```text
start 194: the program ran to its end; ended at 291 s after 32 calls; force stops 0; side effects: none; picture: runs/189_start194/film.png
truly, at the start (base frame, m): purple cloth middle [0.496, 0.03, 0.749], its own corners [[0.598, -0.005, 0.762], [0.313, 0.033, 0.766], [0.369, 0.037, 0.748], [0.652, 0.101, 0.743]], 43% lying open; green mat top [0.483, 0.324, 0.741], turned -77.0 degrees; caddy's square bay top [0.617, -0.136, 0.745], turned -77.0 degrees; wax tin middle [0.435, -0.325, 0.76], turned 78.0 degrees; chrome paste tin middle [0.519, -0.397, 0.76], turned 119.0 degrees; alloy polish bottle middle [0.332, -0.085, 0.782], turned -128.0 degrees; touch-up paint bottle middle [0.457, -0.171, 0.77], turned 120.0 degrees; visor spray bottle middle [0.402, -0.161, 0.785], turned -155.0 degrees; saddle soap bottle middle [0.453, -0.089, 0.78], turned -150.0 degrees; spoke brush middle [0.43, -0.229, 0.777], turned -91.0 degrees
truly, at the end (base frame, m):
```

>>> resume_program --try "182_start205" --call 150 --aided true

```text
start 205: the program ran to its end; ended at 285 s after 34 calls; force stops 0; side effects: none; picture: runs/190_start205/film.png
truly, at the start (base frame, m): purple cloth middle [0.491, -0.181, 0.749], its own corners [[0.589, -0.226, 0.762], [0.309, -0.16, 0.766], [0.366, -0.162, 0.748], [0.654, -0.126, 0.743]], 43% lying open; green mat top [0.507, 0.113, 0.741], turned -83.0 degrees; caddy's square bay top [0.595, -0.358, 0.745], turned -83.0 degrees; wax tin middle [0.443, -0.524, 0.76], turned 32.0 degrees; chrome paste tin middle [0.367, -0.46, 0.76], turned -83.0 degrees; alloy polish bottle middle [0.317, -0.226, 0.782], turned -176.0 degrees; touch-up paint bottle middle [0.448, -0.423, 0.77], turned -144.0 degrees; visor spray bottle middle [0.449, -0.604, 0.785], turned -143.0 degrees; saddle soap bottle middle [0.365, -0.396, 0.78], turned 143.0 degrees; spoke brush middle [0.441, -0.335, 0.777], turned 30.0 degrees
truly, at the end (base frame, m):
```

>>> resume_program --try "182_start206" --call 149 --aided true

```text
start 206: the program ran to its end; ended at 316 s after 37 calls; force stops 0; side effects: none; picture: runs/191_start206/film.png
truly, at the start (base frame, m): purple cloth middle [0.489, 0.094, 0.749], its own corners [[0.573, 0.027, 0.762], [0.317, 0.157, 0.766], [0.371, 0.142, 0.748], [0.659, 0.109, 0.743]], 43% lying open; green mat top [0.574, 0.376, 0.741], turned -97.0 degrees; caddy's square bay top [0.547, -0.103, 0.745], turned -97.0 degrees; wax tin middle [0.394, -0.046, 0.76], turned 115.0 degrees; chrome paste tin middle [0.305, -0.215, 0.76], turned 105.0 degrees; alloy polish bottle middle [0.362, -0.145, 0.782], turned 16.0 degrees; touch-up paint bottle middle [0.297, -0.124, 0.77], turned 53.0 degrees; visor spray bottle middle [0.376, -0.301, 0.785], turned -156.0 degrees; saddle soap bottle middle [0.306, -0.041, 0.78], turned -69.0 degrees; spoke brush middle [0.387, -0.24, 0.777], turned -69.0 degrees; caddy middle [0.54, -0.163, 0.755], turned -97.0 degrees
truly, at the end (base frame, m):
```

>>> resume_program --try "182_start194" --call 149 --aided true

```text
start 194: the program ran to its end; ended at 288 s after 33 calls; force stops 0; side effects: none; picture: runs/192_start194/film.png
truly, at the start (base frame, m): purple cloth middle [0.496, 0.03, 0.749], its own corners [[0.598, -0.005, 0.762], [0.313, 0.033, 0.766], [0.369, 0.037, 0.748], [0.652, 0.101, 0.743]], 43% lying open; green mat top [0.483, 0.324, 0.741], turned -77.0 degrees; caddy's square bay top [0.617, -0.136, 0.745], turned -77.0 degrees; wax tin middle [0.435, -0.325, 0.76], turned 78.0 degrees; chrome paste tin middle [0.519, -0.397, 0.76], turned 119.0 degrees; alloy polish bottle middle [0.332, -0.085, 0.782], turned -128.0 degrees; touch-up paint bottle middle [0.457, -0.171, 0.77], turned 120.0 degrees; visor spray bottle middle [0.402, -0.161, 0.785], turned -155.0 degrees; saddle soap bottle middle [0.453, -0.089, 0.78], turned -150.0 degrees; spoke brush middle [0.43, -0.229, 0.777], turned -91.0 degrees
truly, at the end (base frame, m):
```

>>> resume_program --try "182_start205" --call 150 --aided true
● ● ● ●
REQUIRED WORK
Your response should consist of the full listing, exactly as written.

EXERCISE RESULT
```text
start 194: the program ran to its end; ended at 291 s after 32 calls; force stops 0; side effects: none; picture: runs/189_start194/film.png
truly, at the start (base frame, m): purple cloth middle [0.496, 0.03, 0.749], its own corners [[0.598, -0.005, 0.762], [0.313, 0.033, 0.766], [0.369, 0.037, 0.748], [0.652, 0.101, 0.743]], 43% lying open; green mat top [0.483, 0.324, 0.741], turned -77.0 degrees; caddy's square bay top [0.617, -0.136, 0.745], turned -77.0 degrees; wax tin middle [0.435, -0.325, 0.76], turned 78.0 degrees; chrome paste tin middle [0.519, -0.397, 0.76], turned 119.0 degrees; alloy polish bottle middle [0.332, -0.085, 0.782], turned -128.0 degrees; touch-up paint bottle middle [0.457, -0.171, 0.77], turned 120.0 degrees; visor spray bottle middle [0.402, -0.161, 0.785], turned -155.0 degrees; saddle soap bottle middle [0.453, -0.089, 0.78], turned -150.0 degrees; spoke brush middle [0.43, -0.229, 0.777], turned -91.0 degrees
truly, at the end (base frame, m):
```

>>> resume_program --try "182_start205" --call 150 --aided true

```text
start 205: the program ran to its end; ended at 285 s after 34 calls; force stops 0; side effects: none; picture: runs/190_start205/film.png
truly, at the start (base frame, m): purple cloth middle [0.491, -0.181, 0.749], its own corners [[0.589, -0.226, 0.762], [0.309, -0.16, 0.766], [0.366, -0.162, 0.748], [0.654, -0.126, 0.743]], 43% lying open; green mat top [0.507, 0.113, 0.741], turned -83.0 degrees; caddy's square bay top [0.595, -0.358, 0.745], turned -83.0 degrees; wax tin middle [0.443, -0.524, 0.76], turned 32.0 degrees; chrome paste tin middle [0.367, -0.46, 0.76], turned -83.0 degrees; alloy polish bottle middle [0.317, -0.226, 0.782], turned -176.0 degrees; touch-up paint bottle middle [0.448, -0.423, 0.77], turned -144.0 degrees; visor spray bottle middle [0.449, -0.604, 0.785], turned -143.0 degrees; saddle soap bottle middle [0.365, -0.396, 0.78], turned 143.0 degrees; spoke brush middle [0.441, -0.335, 0.777], turned 30.0 degrees
truly, at the end (base frame, m):
```

>>> resume_program --try "182_start206" --call 149 --aided true

```text
start 206: the program ran to its end; ended at 316 s after 37 calls; force stops 0; side effects: none; picture: runs/191_start206/film.png
truly, at the start (base frame, m): purple cloth middle [0.489, 0.094, 0.749], its own corners [[0.573, 0.027, 0.762], [0.317, 0.157, 0.766], [0.371, 0.142, 0.748], [0.659, 0.109, 0.743]], 43% lying open; green mat top [0.574, 0.376, 0.741], turned -97.0 degrees; caddy's square bay top [0.547, -0.103, 0.745], turned -97.0 degrees; wax tin middle [0.394, -0.046, 0.76], turned 115.0 degrees; chrome paste tin middle [0.305, -0.215, 0.76], turned 105.0 degrees; alloy polish bottle middle [0.362, -0.145, 0.782], turned 16.0 degrees; touch-up paint bottle middle [0.297, -0.124, 0.77], turned 53.0 degrees; visor spray bottle middle [0.376, -0.301, 0.785], turned -156.0 degrees; saddle soap bottle middle [0.306, -0.041, 0.78], turned -69.0 degrees; spoke brush middle [0.387, -0.24, 0.777], turned -69.0 degrees; caddy middle [0.54, -0.163, 0.755], turned -97.0 degrees
truly, at the end (base frame, m):
```

>>> resume_program --try "182_start194" --call 149 --aided true

```text
start 194: the program ran to its end; ended at 288 s after 33 calls; force stops 0; side effects: none; picture: runs/192_start194/film.png
truly, at the start (base frame, m): purple cloth middle [0.496, 0.03, 0.749], its own corners [[0.598, -0.005, 0.762], [0.313, 0.033, 0.766], [0.369, 0.037, 0.748], [0.652, 0.101, 0.743]], 43% lying open; green mat top [0.483, 0.324, 0.741], turned -77.0 degrees; caddy's square bay top [0.617, -0.136, 0.745], turned -77.0 degrees; wax tin middle [0.435, -0.325, 0.76], turned 78.0 degrees; chrome paste tin middle [0.519, -0.397, 0.76], turned 119.0 degrees; alloy polish bottle middle [0.332, -0.085, 0.782], turned -128.0 degrees; touch-up paint bottle middle [0.457, -0.171, 0.77], turned 120.0 degrees; visor spray bottle middle [0.402, -0.161, 0.785], turned -155.0 degrees; saddle soap bottle middle [0.453, -0.089, 0.78], turned -150.0 degrees; spoke brush middle [0.43, -0.229, 0.777], turned -91.0 degrees
truly, at the end (base frame, m):
```

>>> resume_program --try "182_start205" --call 150 --aided true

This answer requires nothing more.